Seedvault and Google cloud backup will still see this data. And adb backup is still allowed for debuggable apps targeting 12, so that developers can test what would happen if data is backed-up/restored to/from Google.

adb backup always was more like a debugging tool for Google cloud backup than serious backup tool.

@larma

So unless I'm missing something that change to adb backup for android 12 and sdk31 apps is pretty much doing what you suggested in your blog post, except not for apps targeting earlier SDK @alsutton ?

Another thing I just thought is the new device to device backup functionality, that was kind of mentioned/documented previously, but looks set to land in 12, potentially will give access to the same data under similar situations to that which you've blogged
developer.android.com/about/ve

@larma @alsutton

D2D backup has the added worry of also doing backups of apps where the dev has set them to not backup with Google Backups/Seedvault or adb

Although SDK31+ apps can manage what files will be accessible via backups and what will be accessible via D2D.

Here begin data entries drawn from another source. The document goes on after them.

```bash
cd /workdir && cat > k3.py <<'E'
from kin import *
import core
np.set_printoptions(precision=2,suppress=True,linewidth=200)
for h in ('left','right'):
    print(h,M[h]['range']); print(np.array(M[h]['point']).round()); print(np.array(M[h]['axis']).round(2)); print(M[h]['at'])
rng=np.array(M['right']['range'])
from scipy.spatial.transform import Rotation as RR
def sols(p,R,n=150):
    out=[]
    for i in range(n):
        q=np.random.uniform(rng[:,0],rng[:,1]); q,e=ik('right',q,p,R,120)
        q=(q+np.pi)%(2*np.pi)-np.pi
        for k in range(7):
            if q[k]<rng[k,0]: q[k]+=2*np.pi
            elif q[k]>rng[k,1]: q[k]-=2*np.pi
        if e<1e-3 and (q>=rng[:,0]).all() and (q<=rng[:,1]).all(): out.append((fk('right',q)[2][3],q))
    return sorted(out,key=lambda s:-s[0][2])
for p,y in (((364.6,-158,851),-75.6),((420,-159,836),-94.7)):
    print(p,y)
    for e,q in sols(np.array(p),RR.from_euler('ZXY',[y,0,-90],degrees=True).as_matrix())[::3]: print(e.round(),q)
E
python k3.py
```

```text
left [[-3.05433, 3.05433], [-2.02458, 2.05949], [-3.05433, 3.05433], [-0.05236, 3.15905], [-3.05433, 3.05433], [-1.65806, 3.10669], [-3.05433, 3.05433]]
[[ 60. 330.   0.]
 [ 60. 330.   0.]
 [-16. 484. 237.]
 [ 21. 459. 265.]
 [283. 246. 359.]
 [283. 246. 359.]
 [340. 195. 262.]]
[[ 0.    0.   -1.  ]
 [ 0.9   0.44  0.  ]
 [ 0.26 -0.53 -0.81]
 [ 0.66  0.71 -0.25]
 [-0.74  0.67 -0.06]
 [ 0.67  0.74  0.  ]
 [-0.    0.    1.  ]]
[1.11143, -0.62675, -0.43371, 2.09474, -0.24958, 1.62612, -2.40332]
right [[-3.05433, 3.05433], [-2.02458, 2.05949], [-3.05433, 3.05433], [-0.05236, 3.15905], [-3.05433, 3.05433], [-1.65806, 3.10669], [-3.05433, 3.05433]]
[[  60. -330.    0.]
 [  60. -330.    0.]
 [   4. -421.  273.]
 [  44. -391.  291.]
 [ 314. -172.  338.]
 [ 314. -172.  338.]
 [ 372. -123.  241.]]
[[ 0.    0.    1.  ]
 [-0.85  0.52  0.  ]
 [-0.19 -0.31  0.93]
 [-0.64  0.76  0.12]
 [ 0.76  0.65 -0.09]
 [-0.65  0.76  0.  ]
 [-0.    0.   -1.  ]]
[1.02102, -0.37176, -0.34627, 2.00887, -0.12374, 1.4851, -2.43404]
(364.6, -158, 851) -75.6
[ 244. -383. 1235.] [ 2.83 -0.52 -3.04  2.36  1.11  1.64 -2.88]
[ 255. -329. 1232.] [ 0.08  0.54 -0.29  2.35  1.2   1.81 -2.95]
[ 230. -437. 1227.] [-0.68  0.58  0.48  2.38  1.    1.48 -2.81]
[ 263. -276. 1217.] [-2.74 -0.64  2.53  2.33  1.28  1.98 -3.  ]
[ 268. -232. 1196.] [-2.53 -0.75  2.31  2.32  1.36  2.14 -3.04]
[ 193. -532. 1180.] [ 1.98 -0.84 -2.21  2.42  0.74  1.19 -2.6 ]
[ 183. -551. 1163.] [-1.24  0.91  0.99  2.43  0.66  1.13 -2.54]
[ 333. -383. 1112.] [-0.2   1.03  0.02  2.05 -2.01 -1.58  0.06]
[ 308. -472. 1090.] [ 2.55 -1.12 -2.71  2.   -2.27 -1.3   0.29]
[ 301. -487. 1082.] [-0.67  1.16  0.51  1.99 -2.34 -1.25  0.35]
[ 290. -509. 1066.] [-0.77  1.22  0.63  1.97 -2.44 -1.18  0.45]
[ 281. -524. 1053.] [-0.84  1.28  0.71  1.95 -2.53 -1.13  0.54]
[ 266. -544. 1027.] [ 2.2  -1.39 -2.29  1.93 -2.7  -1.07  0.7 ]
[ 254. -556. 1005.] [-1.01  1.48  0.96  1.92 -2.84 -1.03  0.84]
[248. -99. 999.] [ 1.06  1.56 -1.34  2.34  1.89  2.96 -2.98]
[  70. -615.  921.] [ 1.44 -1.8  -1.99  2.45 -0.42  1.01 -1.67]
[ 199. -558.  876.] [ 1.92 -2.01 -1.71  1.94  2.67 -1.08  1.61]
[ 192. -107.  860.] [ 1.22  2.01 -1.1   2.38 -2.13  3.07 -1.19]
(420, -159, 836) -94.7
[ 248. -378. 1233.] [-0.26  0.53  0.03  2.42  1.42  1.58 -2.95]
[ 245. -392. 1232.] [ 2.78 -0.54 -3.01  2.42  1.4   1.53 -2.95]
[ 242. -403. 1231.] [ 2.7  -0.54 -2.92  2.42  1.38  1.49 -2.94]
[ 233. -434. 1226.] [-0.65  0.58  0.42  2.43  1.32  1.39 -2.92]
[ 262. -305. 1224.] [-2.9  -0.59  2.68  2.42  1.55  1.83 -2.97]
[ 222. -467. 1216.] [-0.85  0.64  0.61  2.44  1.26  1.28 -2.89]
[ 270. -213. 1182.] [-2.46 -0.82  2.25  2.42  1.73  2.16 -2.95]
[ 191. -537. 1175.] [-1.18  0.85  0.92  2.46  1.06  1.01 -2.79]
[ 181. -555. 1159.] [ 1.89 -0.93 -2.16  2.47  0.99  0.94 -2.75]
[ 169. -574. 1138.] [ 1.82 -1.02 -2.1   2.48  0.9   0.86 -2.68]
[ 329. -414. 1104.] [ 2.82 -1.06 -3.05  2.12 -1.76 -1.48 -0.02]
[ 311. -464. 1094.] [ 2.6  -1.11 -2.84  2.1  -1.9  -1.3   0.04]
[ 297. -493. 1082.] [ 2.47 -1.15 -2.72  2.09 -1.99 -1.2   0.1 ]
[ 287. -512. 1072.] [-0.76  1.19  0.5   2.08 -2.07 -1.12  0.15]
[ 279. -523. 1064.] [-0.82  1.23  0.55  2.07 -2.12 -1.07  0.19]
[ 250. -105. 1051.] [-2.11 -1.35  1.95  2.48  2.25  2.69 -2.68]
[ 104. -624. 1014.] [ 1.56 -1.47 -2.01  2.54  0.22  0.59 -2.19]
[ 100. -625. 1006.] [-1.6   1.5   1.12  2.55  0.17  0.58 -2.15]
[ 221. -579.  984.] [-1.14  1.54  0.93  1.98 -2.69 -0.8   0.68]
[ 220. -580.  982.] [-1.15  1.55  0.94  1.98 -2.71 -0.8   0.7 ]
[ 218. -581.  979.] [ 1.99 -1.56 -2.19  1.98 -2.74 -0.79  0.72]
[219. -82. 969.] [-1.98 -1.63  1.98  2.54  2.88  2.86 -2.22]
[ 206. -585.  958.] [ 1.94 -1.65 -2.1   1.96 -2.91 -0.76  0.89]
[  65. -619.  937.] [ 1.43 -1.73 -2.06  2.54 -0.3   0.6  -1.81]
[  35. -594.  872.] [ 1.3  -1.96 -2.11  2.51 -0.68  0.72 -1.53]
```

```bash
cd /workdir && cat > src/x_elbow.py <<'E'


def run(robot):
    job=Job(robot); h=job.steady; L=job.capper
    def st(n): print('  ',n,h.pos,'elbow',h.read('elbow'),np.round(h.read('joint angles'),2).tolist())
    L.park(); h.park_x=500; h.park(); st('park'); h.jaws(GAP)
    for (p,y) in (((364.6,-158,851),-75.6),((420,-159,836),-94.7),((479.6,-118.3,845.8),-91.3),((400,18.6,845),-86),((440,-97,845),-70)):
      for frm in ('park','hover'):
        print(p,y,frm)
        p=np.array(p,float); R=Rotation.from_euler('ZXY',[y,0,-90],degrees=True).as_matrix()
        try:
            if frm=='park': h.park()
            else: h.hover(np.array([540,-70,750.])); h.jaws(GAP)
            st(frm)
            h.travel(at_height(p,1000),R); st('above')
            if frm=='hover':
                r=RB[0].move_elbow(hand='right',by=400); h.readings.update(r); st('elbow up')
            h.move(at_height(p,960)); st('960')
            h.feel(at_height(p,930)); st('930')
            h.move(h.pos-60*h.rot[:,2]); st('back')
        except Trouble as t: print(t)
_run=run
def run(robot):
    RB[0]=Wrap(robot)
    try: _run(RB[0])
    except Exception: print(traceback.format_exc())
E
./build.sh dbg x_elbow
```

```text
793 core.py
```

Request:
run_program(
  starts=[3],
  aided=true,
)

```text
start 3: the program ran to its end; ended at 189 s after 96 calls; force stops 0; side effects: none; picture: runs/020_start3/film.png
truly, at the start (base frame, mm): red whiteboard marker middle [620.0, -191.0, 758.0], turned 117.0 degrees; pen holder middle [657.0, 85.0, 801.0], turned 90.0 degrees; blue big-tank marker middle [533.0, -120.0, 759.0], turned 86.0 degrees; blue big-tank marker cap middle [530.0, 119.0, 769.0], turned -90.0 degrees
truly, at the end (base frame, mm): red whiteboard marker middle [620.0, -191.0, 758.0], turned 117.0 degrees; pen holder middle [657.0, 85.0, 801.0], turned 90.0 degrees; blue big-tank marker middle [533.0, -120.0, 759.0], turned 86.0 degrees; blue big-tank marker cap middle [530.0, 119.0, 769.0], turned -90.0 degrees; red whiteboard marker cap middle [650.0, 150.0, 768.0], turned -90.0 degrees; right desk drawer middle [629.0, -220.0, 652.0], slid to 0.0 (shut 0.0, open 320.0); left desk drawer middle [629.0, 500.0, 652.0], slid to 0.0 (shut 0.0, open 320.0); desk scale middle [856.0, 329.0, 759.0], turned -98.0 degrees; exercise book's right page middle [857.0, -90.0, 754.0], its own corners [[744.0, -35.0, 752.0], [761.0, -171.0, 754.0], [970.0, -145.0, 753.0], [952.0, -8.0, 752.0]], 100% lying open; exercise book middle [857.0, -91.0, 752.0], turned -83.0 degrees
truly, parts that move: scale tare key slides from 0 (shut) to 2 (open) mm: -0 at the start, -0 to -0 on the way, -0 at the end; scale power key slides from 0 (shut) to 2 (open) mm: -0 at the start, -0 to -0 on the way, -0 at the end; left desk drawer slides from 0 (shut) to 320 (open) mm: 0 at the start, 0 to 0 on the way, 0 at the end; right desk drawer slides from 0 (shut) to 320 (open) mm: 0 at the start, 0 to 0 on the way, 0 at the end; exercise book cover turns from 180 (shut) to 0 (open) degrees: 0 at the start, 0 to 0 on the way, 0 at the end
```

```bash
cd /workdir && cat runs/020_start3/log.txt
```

@dazinism @larma You still get the launcher databases in Android 12 because launcher isn’t a third party app.

@alsutton Besides google cloud backup are there are some more usefull methods on how to backup and restore the phone at home?

@pvagner I’m not familiar with other offerings because I haven’t looked into them.

@alsutton wouldn't a better solution be to have a switch which can prevent backups of a device being taken, without factory resetting it? Imho editing adb just means people will end up using other tools like cellebrite?

@karmanyaahm
Pretty sure cellebrite uses adb backup and other adb commands to get data.
Much of their capabilities with Android is against unlocked devices, although they doubtlessly have some lock exploits against some devices, particularly older ones not getting security updates with publicly known vulns @alsutton

@alsutton uhm, to show a bit of the positive side of backups:

github.com/mvt-project/mvt

The mvt project uses Android an iOS backup functionality (yes, adb backup for android), to identify whether the system has been compromised by NSO.

Removing such tools would hurt those forensics.